11 Ways to Improve a Boring Sales Page Without Resorting to Hype
Whether you sell car widgets, consulting, cab service, camping stoves, or customized cabinets, the day will come when you have to write up something to sell them.
The best advice is to be straightforward: Simply write who
it's for, what it is, why people should buy it, and how to order. If your clear
and direct draft then seems just too boring to you, you don't have to do the
verbal equivalent of dressing up in a plastic burger suit and jumping up and
down at passing cars.
You can give your copy a little rhythm and oomph with one or
more of these more subtle jazzifying moves:
1. Alliteration
In the first sentence of this article, it was purposely overdone
alliteration by having five things in a row that started with the letter
"c." When you use only two or three sequential words beginning with
the same letter or sound, however, it tends to stay under the radar while
perking up the reader.
2. Anecdote
Tell an illustrative story in only a sentence or two.

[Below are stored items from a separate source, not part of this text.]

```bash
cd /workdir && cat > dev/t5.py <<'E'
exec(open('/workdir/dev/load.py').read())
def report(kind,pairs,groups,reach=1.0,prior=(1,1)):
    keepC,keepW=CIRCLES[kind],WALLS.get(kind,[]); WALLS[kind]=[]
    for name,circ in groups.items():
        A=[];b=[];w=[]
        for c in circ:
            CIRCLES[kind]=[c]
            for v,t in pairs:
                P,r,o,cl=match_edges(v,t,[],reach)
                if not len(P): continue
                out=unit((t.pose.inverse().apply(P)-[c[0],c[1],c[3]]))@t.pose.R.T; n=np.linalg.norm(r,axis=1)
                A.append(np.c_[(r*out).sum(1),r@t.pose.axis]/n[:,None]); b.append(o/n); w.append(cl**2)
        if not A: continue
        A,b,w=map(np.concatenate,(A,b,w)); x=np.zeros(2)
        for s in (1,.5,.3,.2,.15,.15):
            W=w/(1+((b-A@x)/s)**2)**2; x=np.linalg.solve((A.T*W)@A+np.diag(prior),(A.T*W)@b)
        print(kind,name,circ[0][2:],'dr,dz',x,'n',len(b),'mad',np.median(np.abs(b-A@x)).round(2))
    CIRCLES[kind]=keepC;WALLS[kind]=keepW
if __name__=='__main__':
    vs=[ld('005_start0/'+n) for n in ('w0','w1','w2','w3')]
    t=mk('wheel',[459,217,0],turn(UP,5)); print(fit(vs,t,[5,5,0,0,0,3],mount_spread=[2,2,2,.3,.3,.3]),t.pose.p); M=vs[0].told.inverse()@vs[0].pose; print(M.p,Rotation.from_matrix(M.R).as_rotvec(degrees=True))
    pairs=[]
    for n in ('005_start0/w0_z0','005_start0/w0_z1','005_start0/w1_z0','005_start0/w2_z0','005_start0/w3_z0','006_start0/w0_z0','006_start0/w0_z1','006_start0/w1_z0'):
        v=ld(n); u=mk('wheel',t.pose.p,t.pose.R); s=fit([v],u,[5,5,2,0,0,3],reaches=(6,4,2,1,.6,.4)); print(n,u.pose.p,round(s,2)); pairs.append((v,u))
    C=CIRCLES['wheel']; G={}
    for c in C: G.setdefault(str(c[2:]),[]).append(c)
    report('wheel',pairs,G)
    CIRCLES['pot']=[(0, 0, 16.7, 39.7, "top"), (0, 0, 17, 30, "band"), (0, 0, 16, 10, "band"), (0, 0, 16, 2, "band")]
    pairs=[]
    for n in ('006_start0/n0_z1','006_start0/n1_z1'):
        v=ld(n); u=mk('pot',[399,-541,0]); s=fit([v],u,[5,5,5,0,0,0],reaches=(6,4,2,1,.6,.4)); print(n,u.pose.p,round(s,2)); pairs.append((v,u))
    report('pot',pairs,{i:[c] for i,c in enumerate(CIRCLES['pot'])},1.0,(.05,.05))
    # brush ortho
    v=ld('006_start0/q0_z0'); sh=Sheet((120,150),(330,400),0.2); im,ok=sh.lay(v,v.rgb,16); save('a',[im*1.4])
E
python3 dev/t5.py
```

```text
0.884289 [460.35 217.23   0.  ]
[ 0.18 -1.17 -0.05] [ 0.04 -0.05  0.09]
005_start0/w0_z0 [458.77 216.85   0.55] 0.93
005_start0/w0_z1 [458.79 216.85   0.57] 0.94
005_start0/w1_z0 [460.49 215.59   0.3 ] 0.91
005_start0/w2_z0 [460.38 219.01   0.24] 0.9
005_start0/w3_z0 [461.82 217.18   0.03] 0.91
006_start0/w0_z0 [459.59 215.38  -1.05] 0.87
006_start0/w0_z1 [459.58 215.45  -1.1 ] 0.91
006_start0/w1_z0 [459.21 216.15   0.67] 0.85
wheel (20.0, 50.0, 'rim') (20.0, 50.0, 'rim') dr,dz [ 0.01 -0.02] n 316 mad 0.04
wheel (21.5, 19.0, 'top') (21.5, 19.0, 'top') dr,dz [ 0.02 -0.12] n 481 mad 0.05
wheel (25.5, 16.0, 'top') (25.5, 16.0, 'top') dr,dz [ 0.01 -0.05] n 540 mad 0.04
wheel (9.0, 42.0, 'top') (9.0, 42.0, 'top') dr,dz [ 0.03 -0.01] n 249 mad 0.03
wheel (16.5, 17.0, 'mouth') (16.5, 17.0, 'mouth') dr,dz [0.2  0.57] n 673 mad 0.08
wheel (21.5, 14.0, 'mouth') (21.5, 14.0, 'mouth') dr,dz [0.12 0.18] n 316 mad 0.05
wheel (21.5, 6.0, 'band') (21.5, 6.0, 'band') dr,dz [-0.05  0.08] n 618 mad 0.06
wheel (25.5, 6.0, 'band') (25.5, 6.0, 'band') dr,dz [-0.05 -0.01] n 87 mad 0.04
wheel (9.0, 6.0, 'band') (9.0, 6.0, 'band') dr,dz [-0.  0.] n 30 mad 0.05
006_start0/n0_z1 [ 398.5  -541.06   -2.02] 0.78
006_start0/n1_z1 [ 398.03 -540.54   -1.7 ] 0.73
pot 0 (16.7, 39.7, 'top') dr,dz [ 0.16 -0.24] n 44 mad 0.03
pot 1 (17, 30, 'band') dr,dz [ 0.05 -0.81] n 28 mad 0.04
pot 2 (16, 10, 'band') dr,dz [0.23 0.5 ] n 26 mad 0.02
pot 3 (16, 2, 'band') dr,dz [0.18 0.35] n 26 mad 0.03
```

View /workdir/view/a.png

For a lightweight camping stove, your story could be,
"One of our customers came in after hiking the whole Pacific Coast Trail
and thanked us for all the cold mornings the stove had enabled him to have hot
coffee and oatmeal instead of granola, granola, and more granola."
In the description of a program on information marketing, the writing goes, "In the 1990s, my husband and I would sit in our living room
opening bins full of envelopes, then stacking checks and money orders in one
pile and dollar bills in another heap so high they'd begin to topple
over."
3. Before and After
Right after that sentence about the dollar bills, the scene was contrasted with the present day: "These days it's not as much
work to count the money, but it's just as much fun to tell each other how many
orders came in while we were sleeping, enjoying the outdoors, or traveling for
weeks and months at a time."
Likewise, you can add color to your pitch by comparing how
something used to be and how it is now: "Five years ago, Fineran
Consulting had only three clients. Through word-of-mouth, it grew in leaps and
bounds until its client list looked like the Who's Who of the Twin
Cities."
4. Sentence Variety
To inject life into a page that seems like a snoozer, simply
fiddle with the sentences so some sentences are short and others much longer,
rather than all being of average length. How short? Very short is fine.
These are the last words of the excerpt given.